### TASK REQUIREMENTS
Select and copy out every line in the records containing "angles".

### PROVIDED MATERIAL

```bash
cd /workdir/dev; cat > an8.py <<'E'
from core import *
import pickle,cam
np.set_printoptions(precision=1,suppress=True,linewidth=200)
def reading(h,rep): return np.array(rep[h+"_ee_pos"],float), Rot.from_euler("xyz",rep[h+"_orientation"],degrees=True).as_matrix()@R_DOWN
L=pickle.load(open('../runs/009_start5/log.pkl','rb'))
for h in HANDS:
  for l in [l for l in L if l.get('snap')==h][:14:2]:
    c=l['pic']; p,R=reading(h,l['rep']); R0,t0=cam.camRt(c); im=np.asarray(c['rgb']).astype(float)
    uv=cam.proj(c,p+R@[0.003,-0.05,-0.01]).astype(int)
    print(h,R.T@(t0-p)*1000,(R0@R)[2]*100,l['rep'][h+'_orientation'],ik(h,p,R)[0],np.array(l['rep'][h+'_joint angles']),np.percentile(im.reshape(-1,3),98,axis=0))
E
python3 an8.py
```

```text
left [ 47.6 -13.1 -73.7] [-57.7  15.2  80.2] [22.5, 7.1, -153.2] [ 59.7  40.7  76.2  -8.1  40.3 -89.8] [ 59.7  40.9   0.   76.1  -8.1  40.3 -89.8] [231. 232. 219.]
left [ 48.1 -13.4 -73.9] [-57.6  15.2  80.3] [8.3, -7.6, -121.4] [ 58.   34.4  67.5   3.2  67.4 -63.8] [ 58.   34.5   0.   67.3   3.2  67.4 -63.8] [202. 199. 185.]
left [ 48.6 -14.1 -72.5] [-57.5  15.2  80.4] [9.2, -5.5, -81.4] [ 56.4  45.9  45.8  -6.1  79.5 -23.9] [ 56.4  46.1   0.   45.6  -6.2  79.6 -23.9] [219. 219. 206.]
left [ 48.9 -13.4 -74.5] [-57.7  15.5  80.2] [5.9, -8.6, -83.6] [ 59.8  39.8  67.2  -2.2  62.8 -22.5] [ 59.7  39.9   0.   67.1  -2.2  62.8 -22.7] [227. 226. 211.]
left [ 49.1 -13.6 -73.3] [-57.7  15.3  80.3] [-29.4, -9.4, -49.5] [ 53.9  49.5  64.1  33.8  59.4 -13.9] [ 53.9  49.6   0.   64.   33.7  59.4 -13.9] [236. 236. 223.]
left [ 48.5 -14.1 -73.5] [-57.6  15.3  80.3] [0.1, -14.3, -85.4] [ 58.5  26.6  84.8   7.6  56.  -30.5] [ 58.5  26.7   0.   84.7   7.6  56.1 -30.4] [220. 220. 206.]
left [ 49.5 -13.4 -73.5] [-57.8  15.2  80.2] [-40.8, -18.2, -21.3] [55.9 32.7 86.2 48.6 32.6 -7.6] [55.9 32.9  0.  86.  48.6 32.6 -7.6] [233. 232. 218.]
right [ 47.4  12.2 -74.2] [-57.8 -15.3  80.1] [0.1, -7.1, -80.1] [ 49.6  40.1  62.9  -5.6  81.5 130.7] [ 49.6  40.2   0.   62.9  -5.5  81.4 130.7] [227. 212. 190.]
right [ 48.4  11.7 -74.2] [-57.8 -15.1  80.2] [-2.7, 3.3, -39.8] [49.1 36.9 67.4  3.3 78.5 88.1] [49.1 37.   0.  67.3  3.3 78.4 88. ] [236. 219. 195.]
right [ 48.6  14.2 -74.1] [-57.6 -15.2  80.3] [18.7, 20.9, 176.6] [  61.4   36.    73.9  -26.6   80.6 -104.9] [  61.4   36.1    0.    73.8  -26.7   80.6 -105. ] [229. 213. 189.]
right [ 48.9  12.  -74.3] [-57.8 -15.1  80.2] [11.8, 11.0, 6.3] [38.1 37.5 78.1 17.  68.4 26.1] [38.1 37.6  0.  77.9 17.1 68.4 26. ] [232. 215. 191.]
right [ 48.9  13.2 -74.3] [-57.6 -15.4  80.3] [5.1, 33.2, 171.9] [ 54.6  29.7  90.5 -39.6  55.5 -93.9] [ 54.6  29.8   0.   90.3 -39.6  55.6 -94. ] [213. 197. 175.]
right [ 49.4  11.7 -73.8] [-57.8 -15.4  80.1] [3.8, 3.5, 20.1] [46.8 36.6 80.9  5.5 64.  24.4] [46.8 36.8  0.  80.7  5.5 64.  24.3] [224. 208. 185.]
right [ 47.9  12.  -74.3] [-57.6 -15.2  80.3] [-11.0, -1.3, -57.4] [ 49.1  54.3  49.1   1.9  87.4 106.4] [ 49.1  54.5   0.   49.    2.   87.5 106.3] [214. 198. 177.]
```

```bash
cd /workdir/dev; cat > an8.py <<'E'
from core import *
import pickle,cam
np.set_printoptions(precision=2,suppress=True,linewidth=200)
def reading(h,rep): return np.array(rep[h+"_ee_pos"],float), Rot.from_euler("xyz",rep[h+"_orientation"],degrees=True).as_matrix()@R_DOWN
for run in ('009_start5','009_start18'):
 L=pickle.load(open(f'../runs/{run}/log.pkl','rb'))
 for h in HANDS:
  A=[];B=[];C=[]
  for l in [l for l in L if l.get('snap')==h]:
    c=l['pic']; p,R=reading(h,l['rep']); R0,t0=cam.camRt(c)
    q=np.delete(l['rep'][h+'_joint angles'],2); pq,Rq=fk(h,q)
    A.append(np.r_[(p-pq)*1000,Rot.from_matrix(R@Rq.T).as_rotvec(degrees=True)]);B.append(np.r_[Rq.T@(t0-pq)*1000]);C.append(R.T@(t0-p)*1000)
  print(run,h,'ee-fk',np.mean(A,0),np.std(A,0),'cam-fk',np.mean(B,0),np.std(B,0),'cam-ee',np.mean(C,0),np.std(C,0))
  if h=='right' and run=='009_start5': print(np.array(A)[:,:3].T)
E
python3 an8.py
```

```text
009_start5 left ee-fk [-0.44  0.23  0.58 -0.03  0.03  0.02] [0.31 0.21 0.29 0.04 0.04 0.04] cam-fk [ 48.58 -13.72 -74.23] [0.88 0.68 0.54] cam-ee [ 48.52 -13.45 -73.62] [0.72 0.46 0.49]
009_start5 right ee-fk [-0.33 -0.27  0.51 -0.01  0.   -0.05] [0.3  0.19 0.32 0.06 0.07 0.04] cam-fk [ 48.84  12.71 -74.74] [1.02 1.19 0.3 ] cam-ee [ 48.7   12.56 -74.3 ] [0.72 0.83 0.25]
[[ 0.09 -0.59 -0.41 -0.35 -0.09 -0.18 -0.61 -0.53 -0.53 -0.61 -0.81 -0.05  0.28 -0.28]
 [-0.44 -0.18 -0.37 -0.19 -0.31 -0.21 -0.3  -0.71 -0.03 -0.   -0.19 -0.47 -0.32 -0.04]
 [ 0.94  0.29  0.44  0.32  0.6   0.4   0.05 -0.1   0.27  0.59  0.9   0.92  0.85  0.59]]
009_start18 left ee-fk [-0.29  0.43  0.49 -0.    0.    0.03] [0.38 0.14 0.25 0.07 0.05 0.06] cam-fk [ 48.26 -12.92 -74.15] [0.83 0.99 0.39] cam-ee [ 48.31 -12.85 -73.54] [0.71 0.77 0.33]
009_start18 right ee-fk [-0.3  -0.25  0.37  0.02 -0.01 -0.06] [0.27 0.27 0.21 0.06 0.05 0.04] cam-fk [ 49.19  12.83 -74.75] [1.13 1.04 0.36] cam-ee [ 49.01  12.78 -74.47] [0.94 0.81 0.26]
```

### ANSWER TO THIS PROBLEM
    print(h,R.T@(t0-p)*1000,(R0@R)[2]*100,l['rep'][h+'_orientation'],ik(h,p,R)[0],np.array(l['rep'][h+'_joint angles']),np.percentile(im.reshape(-1,3),98,axis=0))
    q=np.delete(l['rep'][h+'_joint angles'],2); pq,Rq=fk(h,q)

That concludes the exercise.